Scorpio Midheaven (29°)
I know this isn't apart of the main six, but I just HAD to include it lol. Secretive. Colby loves to appear as mysterious on social media. He's afraid that people may say something bad about the way he looks or about what he posts, so he'll delete things excessively often. He'll post very sporadically because he doesn't want to seem annoying but he also doesn't want people to forget about his existence. Definitely has many selfies tucked away in his camera roll that will never see the light. Very selective with his posts, a professional lurker. (Seriously: this man has literally admitted to stalking fan accounts.)
He's probably prepared to deactivate his accounts at any moment because he's always afraid that people are hating or judging him heavily.
His Midheaven is at 29° (a Leo degree) if Leo affects your Midheaven in anyway, usually it is VERY powerful to have. He'll naturally grab everyone's attention or whether it's intentional or unintentional. May be constantly online and making friends: impressing the people he's interested in. Natives with a Leo Midheaven or Degree tend to have huge followings and may even attract many envious people or stalkers.
Aquarius Ascendant. (10°)
This placement feels as if he'll never truly be able to understand the world. The modern ruler of Aquarius is Uranus: he's going to be viewed as unconventional, independent, free-spirited. He stands out from the crowd whether it's his personality, the way he dresses, or even his mannerisms. He wants to help people succeed and will stand up for causes that he believes in. Even though he's sociable, people with this placement can come off as detached: I personally would say it's more logicality. Or atleast maybe more emotionally detached. It's very hard to get a rise out of an Aquarius rising, but they like to get a rise out of others. Very accepting of other people's quirks and individuality but doesn't appreciate when people don't accept his. May have a slight rebellious streak. (Aquarius' traditional ruler is Saturn along with Capricorn. may have a strong sense of discipline, hard work and responsibility.)

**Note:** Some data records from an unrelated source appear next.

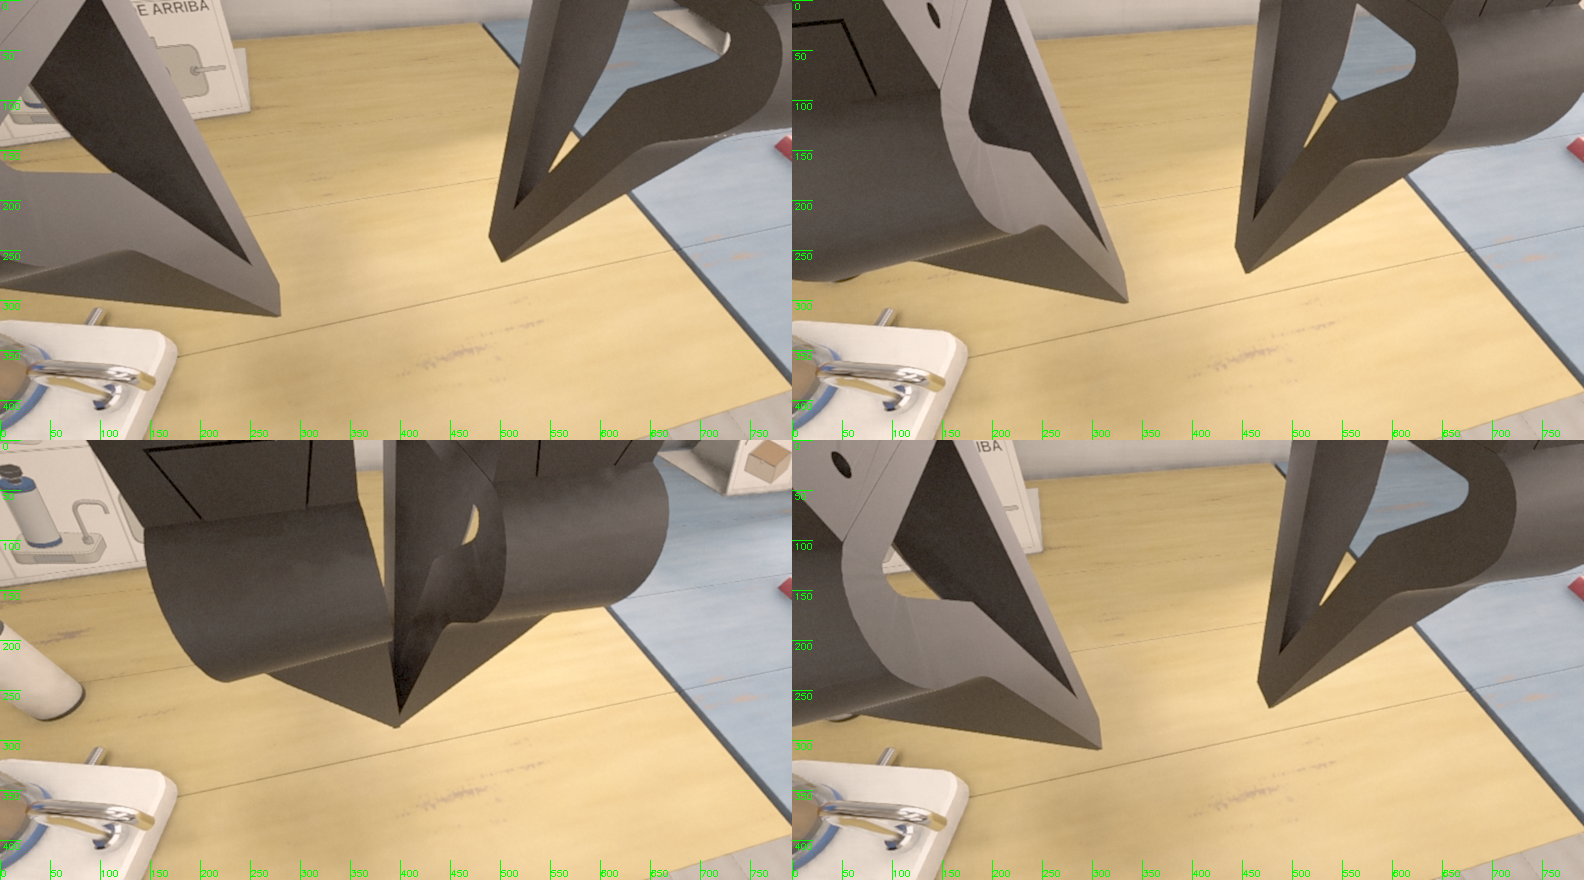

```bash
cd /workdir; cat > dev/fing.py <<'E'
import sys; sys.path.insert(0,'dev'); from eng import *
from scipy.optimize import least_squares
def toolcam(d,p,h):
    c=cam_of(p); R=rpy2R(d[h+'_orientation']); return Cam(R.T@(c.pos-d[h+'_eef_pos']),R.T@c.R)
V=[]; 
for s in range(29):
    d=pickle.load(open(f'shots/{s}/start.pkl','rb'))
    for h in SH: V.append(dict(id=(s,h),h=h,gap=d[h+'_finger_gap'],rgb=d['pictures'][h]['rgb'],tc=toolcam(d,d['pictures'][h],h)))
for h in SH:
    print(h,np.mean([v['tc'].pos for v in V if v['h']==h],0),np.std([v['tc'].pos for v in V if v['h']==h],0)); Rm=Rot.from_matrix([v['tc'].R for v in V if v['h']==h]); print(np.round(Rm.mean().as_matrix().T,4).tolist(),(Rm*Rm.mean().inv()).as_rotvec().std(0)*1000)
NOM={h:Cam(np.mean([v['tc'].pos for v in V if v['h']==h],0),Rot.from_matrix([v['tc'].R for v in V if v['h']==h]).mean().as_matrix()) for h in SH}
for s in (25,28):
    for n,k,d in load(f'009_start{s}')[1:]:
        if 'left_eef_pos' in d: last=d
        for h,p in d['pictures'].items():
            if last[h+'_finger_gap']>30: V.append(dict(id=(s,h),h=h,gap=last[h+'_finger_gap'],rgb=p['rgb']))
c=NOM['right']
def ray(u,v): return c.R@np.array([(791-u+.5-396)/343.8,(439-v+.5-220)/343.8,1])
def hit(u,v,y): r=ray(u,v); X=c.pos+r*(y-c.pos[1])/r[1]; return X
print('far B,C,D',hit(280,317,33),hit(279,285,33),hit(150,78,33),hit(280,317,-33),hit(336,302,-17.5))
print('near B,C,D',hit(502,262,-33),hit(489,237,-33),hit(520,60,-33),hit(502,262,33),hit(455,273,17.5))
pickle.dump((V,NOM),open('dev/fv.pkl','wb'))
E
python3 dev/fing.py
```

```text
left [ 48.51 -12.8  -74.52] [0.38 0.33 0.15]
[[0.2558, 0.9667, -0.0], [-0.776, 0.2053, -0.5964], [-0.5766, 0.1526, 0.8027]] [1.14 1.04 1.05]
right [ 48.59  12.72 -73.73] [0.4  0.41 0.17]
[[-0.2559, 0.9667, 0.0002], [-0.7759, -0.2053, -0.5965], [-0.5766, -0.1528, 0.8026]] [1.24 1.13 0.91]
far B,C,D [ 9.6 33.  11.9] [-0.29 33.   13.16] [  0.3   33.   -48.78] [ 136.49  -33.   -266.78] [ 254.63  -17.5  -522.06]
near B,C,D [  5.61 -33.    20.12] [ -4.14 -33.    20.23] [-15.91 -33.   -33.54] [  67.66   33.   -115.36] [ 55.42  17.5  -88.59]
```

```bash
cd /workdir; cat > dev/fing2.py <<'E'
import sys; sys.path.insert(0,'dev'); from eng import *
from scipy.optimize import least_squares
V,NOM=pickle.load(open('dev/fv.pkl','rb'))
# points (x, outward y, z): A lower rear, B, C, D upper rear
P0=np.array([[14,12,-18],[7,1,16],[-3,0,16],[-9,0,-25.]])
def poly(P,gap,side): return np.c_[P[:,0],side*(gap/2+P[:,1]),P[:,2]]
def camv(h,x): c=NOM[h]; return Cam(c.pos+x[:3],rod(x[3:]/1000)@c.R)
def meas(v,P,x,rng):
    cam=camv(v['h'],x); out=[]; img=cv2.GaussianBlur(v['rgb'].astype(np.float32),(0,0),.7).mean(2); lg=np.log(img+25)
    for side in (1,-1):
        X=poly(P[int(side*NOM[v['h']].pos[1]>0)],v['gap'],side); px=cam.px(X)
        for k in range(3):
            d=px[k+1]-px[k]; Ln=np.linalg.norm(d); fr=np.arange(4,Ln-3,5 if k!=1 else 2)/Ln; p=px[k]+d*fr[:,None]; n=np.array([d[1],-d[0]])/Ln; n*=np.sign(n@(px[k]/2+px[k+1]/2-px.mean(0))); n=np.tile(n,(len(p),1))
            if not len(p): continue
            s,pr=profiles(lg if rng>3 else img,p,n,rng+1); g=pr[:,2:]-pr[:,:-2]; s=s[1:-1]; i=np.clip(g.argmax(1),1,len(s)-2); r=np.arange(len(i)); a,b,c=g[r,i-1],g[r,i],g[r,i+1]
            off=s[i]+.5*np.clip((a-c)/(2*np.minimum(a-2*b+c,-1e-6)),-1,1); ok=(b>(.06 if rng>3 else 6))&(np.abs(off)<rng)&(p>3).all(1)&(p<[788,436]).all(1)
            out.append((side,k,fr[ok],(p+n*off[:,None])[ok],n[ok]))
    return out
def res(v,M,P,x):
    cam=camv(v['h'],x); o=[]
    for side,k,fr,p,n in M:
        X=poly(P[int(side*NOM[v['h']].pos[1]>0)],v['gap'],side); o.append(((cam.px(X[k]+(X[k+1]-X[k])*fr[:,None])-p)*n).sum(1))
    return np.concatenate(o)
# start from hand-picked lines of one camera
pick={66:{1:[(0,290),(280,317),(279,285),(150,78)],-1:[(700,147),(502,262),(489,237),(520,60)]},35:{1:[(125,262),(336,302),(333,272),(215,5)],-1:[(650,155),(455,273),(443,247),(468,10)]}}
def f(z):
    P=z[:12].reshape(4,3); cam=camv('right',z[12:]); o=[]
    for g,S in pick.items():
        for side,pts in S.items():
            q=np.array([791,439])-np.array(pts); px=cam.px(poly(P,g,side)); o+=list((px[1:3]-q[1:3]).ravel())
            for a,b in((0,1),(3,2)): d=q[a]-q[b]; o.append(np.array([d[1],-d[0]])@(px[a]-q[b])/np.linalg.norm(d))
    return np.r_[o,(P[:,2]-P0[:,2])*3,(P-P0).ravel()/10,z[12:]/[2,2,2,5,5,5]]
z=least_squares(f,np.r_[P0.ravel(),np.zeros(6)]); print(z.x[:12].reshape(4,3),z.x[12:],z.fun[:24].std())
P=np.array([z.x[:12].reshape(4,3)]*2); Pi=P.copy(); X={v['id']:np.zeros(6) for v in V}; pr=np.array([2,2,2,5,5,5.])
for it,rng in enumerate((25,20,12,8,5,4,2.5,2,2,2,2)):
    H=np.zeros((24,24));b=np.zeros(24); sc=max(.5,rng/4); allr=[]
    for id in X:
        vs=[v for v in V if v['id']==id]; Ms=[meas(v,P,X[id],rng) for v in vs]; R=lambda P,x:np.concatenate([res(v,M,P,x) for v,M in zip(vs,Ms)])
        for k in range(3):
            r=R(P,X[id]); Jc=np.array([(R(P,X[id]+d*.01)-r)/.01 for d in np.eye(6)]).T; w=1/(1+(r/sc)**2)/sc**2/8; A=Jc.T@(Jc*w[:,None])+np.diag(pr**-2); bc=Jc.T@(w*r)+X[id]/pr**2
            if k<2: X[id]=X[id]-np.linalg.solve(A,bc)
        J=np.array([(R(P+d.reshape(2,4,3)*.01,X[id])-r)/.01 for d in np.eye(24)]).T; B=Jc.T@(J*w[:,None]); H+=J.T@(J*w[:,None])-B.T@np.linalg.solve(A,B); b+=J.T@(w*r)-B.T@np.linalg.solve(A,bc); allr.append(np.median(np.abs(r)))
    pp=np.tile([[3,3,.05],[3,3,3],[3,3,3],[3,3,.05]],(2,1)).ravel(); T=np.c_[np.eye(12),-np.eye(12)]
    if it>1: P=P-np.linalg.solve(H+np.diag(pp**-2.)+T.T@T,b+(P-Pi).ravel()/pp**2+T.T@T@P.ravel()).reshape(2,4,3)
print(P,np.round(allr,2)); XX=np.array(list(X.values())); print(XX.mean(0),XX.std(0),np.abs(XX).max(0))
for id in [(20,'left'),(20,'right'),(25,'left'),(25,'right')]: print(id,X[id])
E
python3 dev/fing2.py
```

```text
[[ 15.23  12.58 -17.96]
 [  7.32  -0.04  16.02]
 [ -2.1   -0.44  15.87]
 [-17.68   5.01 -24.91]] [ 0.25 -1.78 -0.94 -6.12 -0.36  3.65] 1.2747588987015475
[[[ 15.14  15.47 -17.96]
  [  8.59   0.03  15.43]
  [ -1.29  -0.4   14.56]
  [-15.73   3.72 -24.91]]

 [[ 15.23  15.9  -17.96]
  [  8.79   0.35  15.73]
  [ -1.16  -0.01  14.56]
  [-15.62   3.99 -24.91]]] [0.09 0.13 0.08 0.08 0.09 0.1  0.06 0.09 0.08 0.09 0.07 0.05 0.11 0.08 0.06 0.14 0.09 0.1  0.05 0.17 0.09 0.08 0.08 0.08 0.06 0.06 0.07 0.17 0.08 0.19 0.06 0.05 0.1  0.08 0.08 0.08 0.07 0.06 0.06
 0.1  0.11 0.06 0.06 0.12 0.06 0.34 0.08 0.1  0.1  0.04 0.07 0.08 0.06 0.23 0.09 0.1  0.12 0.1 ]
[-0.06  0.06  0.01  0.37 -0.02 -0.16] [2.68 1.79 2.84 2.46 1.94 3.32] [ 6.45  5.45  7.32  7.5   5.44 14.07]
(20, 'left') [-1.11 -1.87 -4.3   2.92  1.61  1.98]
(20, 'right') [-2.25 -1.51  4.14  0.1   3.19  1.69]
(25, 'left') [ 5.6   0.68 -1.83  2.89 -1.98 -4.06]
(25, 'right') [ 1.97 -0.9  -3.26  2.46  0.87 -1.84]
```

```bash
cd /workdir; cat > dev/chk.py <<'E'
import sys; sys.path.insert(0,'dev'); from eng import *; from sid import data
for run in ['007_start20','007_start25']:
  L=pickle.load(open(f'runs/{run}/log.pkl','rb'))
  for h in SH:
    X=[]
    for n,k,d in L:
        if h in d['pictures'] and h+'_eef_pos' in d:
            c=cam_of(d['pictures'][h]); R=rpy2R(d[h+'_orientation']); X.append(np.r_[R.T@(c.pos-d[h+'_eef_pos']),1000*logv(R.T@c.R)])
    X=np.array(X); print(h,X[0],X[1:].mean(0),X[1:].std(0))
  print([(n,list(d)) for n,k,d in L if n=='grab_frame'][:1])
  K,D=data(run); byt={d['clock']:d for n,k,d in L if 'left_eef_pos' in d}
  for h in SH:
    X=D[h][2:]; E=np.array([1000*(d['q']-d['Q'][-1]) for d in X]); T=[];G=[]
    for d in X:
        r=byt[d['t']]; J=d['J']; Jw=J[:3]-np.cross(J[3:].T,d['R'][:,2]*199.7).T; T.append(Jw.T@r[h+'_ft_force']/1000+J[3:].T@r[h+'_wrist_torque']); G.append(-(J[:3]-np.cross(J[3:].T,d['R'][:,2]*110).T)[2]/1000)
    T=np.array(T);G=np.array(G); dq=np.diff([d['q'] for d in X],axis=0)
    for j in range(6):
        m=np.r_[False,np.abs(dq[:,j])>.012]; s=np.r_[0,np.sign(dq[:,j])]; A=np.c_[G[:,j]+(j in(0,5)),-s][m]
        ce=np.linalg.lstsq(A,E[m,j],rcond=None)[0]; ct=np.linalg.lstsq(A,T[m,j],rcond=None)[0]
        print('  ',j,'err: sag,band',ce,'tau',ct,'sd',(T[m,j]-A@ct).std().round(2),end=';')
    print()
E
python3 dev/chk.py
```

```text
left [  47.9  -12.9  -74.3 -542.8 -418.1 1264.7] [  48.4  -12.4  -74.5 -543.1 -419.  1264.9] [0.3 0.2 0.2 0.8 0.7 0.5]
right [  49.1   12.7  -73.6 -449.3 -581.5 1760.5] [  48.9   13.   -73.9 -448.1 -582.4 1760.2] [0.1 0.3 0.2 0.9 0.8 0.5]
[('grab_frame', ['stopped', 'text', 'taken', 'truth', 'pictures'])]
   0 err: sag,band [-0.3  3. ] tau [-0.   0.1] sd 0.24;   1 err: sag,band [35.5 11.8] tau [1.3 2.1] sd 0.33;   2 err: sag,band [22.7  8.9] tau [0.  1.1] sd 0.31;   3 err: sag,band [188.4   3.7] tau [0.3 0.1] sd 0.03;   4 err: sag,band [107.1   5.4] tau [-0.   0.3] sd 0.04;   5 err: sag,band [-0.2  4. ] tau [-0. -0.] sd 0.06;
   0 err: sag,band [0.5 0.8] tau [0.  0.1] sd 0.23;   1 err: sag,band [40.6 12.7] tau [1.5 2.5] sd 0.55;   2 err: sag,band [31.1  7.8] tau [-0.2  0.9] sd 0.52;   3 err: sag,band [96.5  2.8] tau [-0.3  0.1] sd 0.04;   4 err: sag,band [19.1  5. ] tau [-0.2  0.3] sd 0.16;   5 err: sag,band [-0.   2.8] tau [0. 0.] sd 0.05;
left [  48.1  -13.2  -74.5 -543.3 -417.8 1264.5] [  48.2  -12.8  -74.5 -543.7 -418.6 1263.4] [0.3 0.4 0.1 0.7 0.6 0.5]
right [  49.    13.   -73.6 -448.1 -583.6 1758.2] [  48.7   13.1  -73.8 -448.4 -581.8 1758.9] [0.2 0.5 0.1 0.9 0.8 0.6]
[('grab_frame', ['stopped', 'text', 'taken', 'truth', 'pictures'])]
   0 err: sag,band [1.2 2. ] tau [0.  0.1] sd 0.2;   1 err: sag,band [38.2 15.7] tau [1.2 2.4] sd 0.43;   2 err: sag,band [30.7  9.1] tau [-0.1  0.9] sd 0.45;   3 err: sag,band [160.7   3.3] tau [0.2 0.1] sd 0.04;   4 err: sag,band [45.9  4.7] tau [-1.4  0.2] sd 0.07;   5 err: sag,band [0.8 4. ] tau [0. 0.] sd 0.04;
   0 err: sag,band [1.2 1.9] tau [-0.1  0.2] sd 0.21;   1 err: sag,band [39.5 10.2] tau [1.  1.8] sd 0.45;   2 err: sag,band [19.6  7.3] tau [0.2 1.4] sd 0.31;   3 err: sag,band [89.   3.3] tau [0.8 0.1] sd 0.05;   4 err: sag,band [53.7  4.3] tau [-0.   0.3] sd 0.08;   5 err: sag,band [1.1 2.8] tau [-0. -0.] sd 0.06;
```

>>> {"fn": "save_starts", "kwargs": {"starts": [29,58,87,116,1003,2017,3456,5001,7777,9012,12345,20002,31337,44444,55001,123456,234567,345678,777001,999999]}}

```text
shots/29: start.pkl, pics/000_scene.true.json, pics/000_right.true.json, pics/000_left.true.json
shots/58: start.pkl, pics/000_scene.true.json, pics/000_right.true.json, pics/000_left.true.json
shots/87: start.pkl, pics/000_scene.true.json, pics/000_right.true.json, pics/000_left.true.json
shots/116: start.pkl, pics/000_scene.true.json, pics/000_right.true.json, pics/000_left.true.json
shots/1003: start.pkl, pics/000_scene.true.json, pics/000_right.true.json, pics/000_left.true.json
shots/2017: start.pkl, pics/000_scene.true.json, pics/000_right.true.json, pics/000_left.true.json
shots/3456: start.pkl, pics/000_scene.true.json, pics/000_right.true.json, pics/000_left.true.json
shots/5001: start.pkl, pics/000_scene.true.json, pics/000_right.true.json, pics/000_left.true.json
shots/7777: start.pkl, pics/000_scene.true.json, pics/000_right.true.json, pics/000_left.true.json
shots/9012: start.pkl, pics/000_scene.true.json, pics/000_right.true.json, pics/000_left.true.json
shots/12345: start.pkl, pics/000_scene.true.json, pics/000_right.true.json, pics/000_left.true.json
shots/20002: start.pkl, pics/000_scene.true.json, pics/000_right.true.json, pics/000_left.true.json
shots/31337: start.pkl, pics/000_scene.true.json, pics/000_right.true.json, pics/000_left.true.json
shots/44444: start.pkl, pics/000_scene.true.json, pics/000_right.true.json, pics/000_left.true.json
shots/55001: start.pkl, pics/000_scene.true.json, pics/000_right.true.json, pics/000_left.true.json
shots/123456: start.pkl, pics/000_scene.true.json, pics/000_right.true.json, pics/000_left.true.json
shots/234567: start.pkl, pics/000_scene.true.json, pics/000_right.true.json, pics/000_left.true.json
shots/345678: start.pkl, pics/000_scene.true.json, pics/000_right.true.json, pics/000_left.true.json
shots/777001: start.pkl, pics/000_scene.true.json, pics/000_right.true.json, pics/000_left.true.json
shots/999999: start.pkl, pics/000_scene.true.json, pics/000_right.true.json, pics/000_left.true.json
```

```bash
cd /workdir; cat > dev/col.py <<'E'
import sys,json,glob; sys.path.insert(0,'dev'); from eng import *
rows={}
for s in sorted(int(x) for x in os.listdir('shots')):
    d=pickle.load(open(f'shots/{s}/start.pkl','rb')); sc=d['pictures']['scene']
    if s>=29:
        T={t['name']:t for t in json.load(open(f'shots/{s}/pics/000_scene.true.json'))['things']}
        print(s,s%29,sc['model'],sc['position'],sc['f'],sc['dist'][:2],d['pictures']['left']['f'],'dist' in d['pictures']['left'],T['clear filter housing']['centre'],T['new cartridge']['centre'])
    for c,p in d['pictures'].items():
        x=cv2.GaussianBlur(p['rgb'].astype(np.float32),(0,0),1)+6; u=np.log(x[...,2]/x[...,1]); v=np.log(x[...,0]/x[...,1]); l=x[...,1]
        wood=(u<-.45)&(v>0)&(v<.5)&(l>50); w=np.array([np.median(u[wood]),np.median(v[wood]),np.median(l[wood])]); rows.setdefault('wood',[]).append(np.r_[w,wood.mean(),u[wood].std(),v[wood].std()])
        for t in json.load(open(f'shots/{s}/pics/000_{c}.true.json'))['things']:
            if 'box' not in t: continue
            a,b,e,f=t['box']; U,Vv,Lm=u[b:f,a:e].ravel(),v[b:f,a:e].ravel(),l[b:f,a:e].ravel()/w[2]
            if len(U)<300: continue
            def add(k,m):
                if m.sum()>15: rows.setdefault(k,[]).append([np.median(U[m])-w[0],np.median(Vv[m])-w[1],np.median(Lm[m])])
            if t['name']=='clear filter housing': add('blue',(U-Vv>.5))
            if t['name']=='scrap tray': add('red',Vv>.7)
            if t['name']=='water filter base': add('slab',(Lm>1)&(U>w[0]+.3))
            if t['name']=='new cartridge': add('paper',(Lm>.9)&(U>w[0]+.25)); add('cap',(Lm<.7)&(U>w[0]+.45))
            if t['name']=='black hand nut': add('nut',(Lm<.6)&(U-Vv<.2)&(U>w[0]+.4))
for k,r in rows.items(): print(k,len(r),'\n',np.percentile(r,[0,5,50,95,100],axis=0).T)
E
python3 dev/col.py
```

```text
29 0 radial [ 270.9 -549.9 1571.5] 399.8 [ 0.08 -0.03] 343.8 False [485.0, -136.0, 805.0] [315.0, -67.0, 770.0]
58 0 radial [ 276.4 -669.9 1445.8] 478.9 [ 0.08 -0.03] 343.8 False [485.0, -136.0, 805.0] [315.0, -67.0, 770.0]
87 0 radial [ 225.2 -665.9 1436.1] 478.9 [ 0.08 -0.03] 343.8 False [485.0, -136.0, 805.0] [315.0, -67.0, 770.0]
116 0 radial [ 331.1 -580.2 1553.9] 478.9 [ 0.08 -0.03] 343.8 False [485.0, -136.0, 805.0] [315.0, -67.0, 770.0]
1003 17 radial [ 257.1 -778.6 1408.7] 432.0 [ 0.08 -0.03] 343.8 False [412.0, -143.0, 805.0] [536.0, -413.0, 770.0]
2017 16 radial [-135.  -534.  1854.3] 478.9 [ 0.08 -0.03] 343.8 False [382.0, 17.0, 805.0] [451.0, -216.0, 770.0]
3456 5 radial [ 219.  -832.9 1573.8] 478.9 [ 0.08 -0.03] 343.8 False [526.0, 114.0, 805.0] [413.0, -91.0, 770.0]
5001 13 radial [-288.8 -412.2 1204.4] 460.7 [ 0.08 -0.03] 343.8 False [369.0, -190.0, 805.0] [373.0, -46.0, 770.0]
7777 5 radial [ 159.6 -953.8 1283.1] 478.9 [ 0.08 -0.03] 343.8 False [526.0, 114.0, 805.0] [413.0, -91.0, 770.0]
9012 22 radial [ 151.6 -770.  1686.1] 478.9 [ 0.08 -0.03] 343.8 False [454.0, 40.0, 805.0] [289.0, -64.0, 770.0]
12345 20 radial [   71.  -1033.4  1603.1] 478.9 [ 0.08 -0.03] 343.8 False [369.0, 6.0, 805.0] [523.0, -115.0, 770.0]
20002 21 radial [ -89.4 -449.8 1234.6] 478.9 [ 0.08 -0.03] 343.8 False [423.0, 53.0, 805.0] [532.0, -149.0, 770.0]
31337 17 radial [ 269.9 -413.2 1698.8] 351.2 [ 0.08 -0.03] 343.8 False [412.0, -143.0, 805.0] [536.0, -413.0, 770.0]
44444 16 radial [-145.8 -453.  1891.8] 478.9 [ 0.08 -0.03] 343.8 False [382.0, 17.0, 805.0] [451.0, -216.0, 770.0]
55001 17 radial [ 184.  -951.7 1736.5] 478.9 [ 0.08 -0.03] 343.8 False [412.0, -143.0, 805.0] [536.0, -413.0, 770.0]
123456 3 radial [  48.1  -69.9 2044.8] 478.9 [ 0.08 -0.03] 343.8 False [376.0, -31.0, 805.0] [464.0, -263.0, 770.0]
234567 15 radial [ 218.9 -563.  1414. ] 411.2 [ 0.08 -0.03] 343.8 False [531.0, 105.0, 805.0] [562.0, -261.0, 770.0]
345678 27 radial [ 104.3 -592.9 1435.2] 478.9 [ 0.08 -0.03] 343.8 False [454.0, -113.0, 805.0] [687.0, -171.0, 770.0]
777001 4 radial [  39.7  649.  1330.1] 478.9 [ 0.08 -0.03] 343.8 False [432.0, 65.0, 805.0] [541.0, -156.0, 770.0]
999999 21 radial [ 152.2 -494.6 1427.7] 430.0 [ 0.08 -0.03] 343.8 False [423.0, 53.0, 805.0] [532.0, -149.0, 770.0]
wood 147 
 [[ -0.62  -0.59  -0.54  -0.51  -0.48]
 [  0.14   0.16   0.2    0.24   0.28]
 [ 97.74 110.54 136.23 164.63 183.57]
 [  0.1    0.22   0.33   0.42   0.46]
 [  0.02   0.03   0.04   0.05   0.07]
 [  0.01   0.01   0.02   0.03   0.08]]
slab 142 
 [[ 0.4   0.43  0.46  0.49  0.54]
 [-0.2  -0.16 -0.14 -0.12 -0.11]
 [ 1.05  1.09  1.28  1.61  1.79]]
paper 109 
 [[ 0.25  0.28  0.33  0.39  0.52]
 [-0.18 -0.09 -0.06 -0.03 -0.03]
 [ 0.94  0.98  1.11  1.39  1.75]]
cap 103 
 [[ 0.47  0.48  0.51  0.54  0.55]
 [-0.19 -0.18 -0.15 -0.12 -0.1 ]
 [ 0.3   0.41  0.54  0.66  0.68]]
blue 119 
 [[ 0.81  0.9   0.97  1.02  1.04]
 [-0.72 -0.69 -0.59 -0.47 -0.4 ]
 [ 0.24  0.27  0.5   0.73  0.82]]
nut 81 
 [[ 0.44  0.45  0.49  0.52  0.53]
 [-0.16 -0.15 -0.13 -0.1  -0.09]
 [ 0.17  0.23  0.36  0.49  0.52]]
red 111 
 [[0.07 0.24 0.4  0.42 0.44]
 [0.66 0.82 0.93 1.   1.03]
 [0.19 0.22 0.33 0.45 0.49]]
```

One more thing, kind of unassociated, but if I had to pick a Venus Sign + House for Colby to date: I'd choose Capricorn Venus but in a fire house: specifically the 9th house. A Capricorn Venus is pretty ambitious, mature and disciplined, with this placement they'll look for someone who's highly educated, strong beliefs / philosophies and a sense of purpose. The Cap Venus will keep him stable and provide a sense of stability meanwhile Colby will help the Cap Venus to step out of their comfort zone and try new things. The 9H will give the Cap Venus more Sagittarius enhanced traits, also the sun-venus conjunction would be perfect considering Colby admitted to prefer being dominant? And the Sun person walks the Venus person like a dog. Capricorn Venus' natives (especially women) are quite picky with who they choose and usually don't settle down until later in life since Capricorn is ruled by Saturn and Saturn delays (but never denies)
And his chart all together screams to me that he's a mixture of optimistic and realistic. He tries to be optimistic, but that jupiter in the twelfth tells me that it tends to hide from him. Aswell as the Saturn influences.